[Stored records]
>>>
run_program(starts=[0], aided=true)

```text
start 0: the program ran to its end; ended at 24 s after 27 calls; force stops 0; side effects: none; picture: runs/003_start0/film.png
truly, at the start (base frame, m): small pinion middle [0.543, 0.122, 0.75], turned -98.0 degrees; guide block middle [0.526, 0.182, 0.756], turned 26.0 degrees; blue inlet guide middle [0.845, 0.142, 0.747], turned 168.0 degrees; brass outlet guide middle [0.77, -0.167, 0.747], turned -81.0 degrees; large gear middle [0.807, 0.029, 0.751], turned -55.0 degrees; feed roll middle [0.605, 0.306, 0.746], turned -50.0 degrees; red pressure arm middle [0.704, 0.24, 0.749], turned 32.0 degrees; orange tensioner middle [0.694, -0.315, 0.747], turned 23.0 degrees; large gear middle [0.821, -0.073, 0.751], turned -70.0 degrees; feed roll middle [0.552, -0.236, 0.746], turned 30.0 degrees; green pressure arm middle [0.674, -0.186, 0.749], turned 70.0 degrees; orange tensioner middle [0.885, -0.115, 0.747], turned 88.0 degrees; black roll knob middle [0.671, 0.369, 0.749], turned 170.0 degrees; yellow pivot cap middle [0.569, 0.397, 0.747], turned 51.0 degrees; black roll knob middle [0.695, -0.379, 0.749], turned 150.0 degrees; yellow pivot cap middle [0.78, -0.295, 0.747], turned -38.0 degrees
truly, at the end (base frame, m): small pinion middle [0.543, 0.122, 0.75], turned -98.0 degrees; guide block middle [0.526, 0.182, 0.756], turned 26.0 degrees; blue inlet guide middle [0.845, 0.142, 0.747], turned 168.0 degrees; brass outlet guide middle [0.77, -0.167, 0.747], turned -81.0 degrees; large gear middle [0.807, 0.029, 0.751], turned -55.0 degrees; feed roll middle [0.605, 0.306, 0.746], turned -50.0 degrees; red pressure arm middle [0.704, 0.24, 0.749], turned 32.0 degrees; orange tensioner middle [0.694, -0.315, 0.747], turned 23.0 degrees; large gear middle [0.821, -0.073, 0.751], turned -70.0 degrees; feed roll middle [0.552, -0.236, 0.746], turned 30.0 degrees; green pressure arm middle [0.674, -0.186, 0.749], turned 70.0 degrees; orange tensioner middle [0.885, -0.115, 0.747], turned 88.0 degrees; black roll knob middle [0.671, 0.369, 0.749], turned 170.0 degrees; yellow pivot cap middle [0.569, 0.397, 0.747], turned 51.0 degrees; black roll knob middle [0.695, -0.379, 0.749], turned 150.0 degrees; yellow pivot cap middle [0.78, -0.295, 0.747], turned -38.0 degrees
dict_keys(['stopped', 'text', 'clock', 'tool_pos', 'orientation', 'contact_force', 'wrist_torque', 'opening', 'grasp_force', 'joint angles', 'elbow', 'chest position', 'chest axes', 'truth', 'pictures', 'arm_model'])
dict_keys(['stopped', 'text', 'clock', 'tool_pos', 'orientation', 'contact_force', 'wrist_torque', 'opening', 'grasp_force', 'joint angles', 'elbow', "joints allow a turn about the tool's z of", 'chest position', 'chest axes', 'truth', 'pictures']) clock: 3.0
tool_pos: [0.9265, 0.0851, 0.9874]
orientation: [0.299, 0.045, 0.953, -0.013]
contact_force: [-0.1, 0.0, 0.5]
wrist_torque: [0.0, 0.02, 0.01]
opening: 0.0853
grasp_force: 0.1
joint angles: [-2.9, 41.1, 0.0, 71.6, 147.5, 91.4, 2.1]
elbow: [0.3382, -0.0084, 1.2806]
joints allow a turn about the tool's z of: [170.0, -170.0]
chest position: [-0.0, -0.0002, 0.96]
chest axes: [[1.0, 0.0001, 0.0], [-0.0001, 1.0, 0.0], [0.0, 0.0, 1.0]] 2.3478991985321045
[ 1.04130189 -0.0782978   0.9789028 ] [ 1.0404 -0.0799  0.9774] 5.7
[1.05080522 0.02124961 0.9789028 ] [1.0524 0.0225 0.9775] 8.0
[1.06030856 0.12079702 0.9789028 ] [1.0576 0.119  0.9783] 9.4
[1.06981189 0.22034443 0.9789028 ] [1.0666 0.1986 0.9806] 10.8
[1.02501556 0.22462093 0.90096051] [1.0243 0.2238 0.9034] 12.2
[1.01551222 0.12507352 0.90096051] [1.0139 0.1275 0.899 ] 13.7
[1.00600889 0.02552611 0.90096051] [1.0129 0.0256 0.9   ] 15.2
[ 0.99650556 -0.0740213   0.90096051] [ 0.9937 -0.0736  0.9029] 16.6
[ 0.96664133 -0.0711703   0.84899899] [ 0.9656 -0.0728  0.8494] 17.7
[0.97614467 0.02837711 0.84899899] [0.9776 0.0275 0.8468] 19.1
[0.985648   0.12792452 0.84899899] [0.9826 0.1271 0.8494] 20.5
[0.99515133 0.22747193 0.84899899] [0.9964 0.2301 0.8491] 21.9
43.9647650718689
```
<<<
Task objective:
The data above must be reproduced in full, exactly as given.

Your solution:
run_program(starts=[0], aided=true)

```text
start 0: the program ran to its end; ended at 24 s after 27 calls; force stops 0; side effects: none; picture: runs/003_start0/film.png
truly, at the start (base frame, m): small pinion middle [0.543, 0.122, 0.75], turned -98.0 degrees; guide block middle [0.526, 0.182, 0.756], turned 26.0 degrees; blue inlet guide middle [0.845, 0.142, 0.747], turned 168.0 degrees; brass outlet guide middle [0.77, -0.167, 0.747], turned -81.0 degrees; large gear middle [0.807, 0.029, 0.751], turned -55.0 degrees; feed roll middle [0.605, 0.306, 0.746], turned -50.0 degrees; red pressure arm middle [0.704, 0.24, 0.749], turned 32.0 degrees; orange tensioner middle [0.694, -0.315, 0.747], turned 23.0 degrees; large gear middle [0.821, -0.073, 0.751], turned -70.0 degrees; feed roll middle [0.552, -0.236, 0.746], turned 30.0 degrees; green pressure arm middle [0.674, -0.186, 0.749], turned 70.0 degrees; orange tensioner middle [0.885, -0.115, 0.747], turned 88.0 degrees; black roll knob middle [0.671, 0.369, 0.749], turned 170.0 degrees; yellow pivot cap middle [0.569, 0.397, 0.747], turned 51.0 degrees; black roll knob middle [0.695, -0.379, 0.749], turned 150.0 degrees; yellow pivot cap middle [0.78, -0.295, 0.747], turned -38.0 degrees
truly, at the end (base frame, m): small pinion middle [0.543, 0.122, 0.75], turned -98.0 degrees; guide block middle [0.526, 0.182, 0.756], turned 26.0 degrees; blue inlet guide middle [0.845, 0.142, 0.747], turned 168.0 degrees; brass outlet guide middle [0.77, -0.167, 0.747], turned -81.0 degrees; large gear middle [0.807, 0.029, 0.751], turned -55.0 degrees; feed roll middle [0.605, 0.306, 0.746], turned -50.0 degrees; red pressure arm middle [0.704, 0.24, 0.749], turned 32.0 degrees; orange tensioner middle [0.694, -0.315, 0.747], turned 23.0 degrees; large gear middle [0.821, -0.073, 0.751], turned -70.0 degrees; feed roll middle [0.552, -0.236, 0.746], turned 30.0 degrees; green pressure arm middle [0.674, -0.186, 0.749], turned 70.0 degrees; orange tensioner middle [0.885, -0.115, 0.747], turned 88.0 degrees; black roll knob middle [0.671, 0.369, 0.749], turned 170.0 degrees; yellow pivot cap middle [0.569, 0.397, 0.747], turned 51.0 degrees; black roll knob middle [0.695, -0.379, 0.749], turned 150.0 degrees; yellow pivot cap middle [0.78, -0.295, 0.747], turned -38.0 degrees
dict_keys(['stopped', 'text', 'clock', 'tool_pos', 'orientation', 'contact_force', 'wrist_torque', 'opening', 'grasp_force', 'joint angles', 'elbow', 'chest position', 'chest axes', 'truth', 'pictures', 'arm_model'])
dict_keys(['stopped', 'text', 'clock', 'tool_pos', 'orientation', 'contact_force', 'wrist_torque', 'opening', 'grasp_force', 'joint angles', 'elbow', "joints allow a turn about the tool's z of", 'chest position', 'chest axes', 'truth', 'pictures']) clock: 3.0
tool_pos: [0.9265, 0.0851, 0.9874]
orientation: [0.299, 0.045, 0.953, -0.013]
contact_force: [-0.1, 0.0, 0.5]
wrist_torque: [0.0, 0.02, 0.01]
opening: 0.0853
grasp_force: 0.1
joint angles: [-2.9, 41.1, 0.0, 71.6, 147.5, 91.4, 2.1]
elbow: [0.3382, -0.0084, 1.2806]
joints allow a turn about the tool's z of: [170.0, -170.0]
chest position: [-0.0, -0.0002, 0.96]
chest axes: [[1.0, 0.0001, 0.0], [-0.0001, 1.0, 0.0], [0.0, 0.0, 1.0]] 2.3478991985321045
[ 1.04130189 -0.0782978   0.9789028 ] [ 1.0404 -0.0799  0.9774] 5.7
[1.05080522 0.02124961 0.9789028 ] [1.0524 0.0225 0.9775] 8.0
[1.06030856 0.12079702 0.9789028 ] [1.0576 0.119  0.9783] 9.4
[1.06981189 0.22034443 0.9789028 ] [1.0666 0.1986 0.9806] 10.8
[1.02501556 0.22462093 0.90096051] [1.0243 0.2238 0.9034] 12.2
[1.01551222 0.12507352 0.90096051] [1.0139 0.1275 0.899 ] 13.7
[1.00600889 0.02552611 0.90096051] [1.0129 0.0256 0.9   ] 15.2
[ 0.99650556 -0.0740213   0.90096051] [ 0.9937 -0.0736  0.9029] 16.6
[ 0.96664133 -0.0711703   0.84899899] [ 0.9656 -0.0728  0.8494] 17.7
[0.97614467 0.02837711 0.84899899] [0.9776 0.0275 0.8468] 19.1
[0.985648   0.12792452 0.84899899] [0.9826 0.1271 0.8494] 20.5
[0.99515133 0.22747193 0.84899899] [0.9964 0.2301 0.8491] 21.9
43.9647650718689
```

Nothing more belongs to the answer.